I received a copy of this book from Netgalley in exchange for an honest review.
I fell off the Mary Russell series a while back. I enjoyed the earlier stories, especially Jerusalem, which took a look into a different culture in what I recall as a respectful and interesting way. I stopped reading around the India story, when Mary started really being too good to be true. Hmm, looking back, I bailed at book 8, written ten years ago.
I was curious about this one, though, and thought I'd dip back into the series to see how it was going. I liked it enough to keep reading it, but found myself critiquing it as I went along instead of being absorbed in the story.
The structure of the novel is awkward. We arrive back at home with Mary and Holmes after their lengthy travels. They receive a mysterious visitor, and then there's a flashback that almost two hundred pages long. In fact, I forgot that it was a flashback at all until the very end of it, when the book resumes in its "present" time for about another hundred pages.
Mary and Holmes navigate two foreign environments- that of the cruise ship in the 1920's, and Japan. I won't go into any details of the plot, because what I noticed more was just how much of a snob Mary was. She judged all her fellow passengers, despised most of them, and seemed to think herself a peerless actress who came across as flighty one minute, a bluestocking the next, without once worrying about anyone else's powers of observation being applied to her. I disliked Mary through most of this book and read on despite her.

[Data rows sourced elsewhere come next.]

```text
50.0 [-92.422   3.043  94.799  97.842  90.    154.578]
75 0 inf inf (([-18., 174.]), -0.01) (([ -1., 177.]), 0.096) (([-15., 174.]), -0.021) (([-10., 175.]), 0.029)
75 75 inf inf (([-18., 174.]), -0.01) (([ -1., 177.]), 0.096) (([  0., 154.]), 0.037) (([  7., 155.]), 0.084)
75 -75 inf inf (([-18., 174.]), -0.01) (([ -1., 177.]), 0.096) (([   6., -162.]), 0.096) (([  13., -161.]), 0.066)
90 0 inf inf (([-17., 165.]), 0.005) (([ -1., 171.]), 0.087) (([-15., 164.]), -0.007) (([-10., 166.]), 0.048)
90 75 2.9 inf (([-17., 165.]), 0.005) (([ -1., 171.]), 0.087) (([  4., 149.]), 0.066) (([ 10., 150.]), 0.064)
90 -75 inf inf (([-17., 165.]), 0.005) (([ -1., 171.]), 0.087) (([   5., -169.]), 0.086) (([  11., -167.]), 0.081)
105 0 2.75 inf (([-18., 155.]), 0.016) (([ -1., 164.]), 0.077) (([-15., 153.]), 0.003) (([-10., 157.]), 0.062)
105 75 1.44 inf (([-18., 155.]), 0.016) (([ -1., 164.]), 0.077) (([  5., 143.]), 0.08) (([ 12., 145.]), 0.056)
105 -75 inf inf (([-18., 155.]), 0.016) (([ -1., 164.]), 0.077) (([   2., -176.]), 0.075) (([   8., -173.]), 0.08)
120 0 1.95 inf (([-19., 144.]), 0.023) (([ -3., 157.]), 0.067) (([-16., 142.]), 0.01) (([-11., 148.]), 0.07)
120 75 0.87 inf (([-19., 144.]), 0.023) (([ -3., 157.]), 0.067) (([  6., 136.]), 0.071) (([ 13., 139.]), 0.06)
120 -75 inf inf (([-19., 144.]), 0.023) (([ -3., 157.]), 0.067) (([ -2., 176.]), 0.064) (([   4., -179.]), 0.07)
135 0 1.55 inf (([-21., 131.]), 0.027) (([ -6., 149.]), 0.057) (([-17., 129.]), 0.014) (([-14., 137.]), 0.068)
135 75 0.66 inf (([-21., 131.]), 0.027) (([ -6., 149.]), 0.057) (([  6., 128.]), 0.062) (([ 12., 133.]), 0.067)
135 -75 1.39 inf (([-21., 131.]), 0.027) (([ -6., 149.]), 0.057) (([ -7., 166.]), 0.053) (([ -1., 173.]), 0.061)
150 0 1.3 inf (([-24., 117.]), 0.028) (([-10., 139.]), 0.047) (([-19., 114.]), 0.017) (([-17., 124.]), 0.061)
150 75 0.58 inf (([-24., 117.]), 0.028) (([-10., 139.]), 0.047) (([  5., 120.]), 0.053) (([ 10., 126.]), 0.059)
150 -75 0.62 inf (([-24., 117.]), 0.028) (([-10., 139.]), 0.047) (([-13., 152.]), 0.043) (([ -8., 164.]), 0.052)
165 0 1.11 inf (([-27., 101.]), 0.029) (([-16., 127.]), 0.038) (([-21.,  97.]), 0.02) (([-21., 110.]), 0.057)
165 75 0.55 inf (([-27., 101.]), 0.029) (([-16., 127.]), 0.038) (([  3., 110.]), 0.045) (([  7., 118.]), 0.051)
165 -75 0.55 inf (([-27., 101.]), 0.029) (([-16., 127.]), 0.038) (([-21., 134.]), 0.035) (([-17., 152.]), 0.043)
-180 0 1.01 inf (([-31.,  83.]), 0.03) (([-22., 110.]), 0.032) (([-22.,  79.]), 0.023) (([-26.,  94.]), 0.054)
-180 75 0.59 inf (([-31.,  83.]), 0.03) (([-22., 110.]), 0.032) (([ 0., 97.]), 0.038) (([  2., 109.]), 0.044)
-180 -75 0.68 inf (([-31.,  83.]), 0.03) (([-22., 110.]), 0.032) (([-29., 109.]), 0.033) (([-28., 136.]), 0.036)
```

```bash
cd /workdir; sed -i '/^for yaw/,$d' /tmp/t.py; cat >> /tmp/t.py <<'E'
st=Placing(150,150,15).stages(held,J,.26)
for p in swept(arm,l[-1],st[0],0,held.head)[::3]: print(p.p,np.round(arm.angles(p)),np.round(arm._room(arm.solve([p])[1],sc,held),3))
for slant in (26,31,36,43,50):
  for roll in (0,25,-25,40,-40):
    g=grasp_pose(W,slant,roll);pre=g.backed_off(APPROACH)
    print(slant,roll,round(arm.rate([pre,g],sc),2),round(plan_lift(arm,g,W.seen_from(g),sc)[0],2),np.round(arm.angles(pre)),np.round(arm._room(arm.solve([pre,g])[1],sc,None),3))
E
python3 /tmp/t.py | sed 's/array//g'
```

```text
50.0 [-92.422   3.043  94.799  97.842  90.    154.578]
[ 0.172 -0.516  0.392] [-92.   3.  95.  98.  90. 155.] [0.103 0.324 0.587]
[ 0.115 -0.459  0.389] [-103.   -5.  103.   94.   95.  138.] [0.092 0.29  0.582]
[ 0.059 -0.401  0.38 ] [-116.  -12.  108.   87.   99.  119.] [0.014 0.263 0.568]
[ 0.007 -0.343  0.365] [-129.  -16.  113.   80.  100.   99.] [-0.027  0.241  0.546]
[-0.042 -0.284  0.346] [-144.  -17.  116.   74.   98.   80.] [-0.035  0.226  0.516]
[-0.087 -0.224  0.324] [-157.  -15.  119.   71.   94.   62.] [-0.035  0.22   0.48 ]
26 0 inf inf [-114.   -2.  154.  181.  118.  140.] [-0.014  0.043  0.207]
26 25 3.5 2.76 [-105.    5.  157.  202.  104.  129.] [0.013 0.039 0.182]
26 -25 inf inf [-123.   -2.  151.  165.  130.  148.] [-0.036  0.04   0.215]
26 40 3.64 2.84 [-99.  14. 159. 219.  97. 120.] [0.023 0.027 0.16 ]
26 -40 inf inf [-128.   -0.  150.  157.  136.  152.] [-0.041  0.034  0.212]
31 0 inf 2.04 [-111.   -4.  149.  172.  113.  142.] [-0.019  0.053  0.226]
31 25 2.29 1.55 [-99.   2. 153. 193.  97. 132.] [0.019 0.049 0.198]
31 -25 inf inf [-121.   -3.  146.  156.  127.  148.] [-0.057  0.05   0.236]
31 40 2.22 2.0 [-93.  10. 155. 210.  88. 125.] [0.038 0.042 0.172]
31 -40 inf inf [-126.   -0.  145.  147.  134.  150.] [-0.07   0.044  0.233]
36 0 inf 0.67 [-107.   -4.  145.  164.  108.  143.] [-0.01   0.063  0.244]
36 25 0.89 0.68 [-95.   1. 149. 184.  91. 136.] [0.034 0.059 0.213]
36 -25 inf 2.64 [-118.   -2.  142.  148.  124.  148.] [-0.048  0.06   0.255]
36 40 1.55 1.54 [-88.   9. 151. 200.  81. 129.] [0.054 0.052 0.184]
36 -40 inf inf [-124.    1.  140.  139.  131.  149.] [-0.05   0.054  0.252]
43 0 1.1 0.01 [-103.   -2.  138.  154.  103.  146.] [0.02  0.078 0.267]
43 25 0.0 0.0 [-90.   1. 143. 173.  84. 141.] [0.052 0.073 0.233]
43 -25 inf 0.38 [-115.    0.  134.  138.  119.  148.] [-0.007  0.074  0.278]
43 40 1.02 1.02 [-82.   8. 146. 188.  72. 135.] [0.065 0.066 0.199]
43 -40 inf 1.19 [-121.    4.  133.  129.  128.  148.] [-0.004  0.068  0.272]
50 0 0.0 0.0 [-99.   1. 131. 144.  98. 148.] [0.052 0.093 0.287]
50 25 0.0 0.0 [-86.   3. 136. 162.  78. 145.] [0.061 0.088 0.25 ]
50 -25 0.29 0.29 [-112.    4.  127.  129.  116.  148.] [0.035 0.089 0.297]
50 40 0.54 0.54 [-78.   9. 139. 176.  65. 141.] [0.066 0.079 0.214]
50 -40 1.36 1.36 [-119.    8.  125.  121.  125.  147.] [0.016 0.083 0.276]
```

Regarding Japan... there are ninjas, of course. There are charming ryokans (inns), green tea and rice, an "industrious people". Mary and Holmes must undergo an immersion in this foreign culture in order to learn how not to make enormous faux pas and to be able to appear in polite Japanese society. Not once do we hear from Mary that this was difficult in any way. She and Holmes easily travel as pilgrims, learn enough Japanese on the cruise ship to get by in Japan, love the food instantly, don't have any problem with mixed bathing, just take everything in stride. Honestly, it was no fun. For me, there weren't really any insights into Japanese culture, in fact, it seemed almost a stereotype of the romanticized western view of Japan. Reading the perspective of someone who had a few actual struggles with things that were strange to them would have been far more interesting than the superhuman Mary and Holmes, who, despite never having been to Japan or met a Japanese person before, are as unruffled as can be by anything that occurs. By the end of our Japanese flashback, Mary is snobbily looking down at coarse westerners with their meaty meals instead of light,clean fish and pickles, their coarse manners instead of Japanese restraint. Did I mention that I don't care for Mary?
Mary and Holmes do not interact in any way except as working partners in this book. I don't know if I missed something in a previous book, but they don't act like they are married at all. No affection, no having fun together, it's all work, all the time.
The last part of the book takes place in a country estate. It's a set piece with breaking and entering, discovering clues, and then being caught by the villains in order to get a monologue. I had figured out where the macguffin was hiding the first time it was mentioned, so was not surprised. Mary managed also to pass judgement on people's private pornographic and sex toy habits. Anyone into BDSM must have some sort of personality disorder that makes them enjoy hurting others, it seems, in Mary Russell's world, which also makes them prone to criminality due to... lack of moral fiber or something.
The book felt dated, I'm not sure that Mary and Holmes, for all their industrious activity, really made much difference in the outcome of the larger story, and I don't like Mary (did I mention?). It is an easily readable book, though, and if you don't care about the destination, just the journey, you may like it just fine. However, this did not inspire me to go back and read the books that I've skipped.